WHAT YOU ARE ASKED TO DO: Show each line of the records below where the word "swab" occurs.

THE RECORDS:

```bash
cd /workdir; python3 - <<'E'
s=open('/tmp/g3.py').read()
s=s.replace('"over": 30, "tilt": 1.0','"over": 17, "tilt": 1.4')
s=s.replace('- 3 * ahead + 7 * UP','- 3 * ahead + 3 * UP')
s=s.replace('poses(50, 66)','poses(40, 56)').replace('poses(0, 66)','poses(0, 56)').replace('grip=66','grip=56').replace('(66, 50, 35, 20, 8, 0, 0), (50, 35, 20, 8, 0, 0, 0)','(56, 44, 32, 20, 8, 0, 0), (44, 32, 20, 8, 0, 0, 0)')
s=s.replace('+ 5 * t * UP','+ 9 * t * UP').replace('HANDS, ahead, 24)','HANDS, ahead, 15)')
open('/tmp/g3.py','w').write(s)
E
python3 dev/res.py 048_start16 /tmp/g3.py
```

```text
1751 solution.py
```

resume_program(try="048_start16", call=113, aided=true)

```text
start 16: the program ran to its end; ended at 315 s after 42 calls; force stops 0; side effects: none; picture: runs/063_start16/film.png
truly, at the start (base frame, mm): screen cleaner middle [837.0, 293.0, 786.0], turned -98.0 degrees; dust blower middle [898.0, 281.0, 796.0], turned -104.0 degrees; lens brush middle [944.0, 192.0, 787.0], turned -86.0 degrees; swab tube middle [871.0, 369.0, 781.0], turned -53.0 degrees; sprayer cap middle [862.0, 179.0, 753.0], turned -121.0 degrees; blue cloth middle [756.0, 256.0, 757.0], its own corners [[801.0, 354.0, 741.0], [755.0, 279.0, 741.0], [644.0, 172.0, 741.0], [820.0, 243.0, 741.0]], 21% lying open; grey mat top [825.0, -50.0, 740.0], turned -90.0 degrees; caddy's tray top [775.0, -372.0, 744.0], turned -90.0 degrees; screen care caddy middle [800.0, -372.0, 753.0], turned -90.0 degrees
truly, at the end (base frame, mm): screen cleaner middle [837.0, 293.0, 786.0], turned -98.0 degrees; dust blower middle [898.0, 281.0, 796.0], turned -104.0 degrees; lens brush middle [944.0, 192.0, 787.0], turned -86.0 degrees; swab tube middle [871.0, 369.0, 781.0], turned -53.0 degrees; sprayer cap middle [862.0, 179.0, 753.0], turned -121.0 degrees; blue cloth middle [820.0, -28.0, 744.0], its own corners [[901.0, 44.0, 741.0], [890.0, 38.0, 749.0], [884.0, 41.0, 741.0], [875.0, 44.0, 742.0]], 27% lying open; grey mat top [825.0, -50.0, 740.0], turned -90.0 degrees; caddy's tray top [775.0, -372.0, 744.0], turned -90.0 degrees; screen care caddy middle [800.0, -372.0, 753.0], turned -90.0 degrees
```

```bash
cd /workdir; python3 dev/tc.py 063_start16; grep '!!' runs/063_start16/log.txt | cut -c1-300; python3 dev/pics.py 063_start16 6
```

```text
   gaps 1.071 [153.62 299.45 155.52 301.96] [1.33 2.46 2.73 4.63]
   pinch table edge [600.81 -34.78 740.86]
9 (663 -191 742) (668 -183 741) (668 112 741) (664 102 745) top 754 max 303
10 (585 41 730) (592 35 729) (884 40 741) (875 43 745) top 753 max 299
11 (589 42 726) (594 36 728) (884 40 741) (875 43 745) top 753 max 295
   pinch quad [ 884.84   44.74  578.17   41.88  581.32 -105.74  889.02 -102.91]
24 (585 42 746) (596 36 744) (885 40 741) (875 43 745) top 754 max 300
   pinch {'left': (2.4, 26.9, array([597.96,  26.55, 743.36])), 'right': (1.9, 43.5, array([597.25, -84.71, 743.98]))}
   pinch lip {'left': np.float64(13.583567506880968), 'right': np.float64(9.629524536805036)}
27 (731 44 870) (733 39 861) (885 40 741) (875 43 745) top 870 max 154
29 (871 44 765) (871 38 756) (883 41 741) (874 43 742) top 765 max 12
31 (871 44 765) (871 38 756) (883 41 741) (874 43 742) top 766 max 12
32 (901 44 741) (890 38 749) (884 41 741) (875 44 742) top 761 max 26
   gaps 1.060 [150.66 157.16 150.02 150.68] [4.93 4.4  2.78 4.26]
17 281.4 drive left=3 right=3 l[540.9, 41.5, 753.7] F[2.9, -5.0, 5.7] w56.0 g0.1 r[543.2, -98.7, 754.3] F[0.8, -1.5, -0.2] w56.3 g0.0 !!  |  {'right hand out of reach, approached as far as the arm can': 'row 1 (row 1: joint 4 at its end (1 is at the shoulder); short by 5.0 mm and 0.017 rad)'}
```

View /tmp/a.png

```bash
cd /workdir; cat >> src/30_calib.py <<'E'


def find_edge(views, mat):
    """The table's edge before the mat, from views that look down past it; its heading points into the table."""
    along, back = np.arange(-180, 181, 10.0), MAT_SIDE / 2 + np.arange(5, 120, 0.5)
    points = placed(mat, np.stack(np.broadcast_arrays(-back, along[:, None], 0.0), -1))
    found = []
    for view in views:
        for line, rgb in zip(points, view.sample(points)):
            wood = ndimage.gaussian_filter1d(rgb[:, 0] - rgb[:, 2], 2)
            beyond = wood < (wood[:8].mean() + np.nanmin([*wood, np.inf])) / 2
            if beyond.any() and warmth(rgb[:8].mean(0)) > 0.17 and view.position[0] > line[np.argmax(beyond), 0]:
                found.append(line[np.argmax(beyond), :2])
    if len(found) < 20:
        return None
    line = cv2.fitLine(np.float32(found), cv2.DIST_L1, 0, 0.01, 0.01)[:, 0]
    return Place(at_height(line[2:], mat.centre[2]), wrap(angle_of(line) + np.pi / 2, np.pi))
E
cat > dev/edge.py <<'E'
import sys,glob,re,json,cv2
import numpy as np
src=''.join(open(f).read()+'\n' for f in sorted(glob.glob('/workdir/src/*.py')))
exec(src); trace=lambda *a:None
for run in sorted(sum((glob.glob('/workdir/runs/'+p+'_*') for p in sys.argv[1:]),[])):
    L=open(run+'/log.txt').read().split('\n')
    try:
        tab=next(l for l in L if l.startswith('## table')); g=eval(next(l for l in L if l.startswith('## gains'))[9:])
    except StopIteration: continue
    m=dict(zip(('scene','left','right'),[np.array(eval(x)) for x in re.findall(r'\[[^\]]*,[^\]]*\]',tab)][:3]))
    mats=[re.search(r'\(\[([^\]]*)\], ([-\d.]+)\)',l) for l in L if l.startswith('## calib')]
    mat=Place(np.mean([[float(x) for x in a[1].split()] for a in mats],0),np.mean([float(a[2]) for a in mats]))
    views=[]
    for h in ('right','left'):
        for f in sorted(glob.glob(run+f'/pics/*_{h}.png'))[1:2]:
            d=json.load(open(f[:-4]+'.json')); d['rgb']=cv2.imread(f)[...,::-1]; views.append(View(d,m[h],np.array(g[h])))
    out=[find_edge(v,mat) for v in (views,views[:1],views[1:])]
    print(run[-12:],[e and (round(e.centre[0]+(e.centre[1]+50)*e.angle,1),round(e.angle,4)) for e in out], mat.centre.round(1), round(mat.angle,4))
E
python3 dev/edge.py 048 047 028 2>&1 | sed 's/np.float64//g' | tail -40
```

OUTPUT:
truly, at the start (base frame, mm): screen cleaner middle [837.0, 293.0, 786.0], turned -98.0 degrees; dust blower middle [898.0, 281.0, 796.0], turned -104.0 degrees; lens brush middle [944.0, 192.0, 787.0], turned -86.0 degrees; swab tube middle [871.0, 369.0, 781.0], turned -53.0 degrees; sprayer cap middle [862.0, 179.0, 753.0], turned -121.0 degrees; blue cloth middle [756.0, 256.0, 757.0], its own corners [[801.0, 354.0, 741.0], [755.0, 279.0, 741.0], [644.0, 172.0, 741.0], [820.0, 243.0, 741.0]], 21% lying open; grey mat top [825.0, -50.0, 740.0], turned -90.0 degrees; caddy's tray top [775.0, -372.0, 744.0], turned -90.0 degrees; screen care caddy middle [800.0, -372.0, 753.0], turned -90.0 degrees
truly, at the end (base frame, mm): screen cleaner middle [837.0, 293.0, 786.0], turned -98.0 degrees; dust blower middle [898.0, 281.0, 796.0], turned -104.0 degrees; lens brush middle [944.0, 192.0, 787.0], turned -86.0 degrees; swab tube middle [871.0, 369.0, 781.0], turned -53.0 degrees; sprayer cap middle [862.0, 179.0, 753.0], turned -121.0 degrees; blue cloth middle [820.0, -28.0, 744.0], its own corners [[901.0, 44.0, 741.0], [890.0, 38.0, 749.0], [884.0, 41.0, 741.0], [875.0, 44.0, 742.0]], 27% lying open; grey mat top [825.0, -50.0, 740.0], turned -90.0 degrees; caddy's tray top [775.0, -372.0, 744.0], turned -90.0 degrees; screen care caddy middle [800.0, -372.0, 753.0], turned -90.0 degrees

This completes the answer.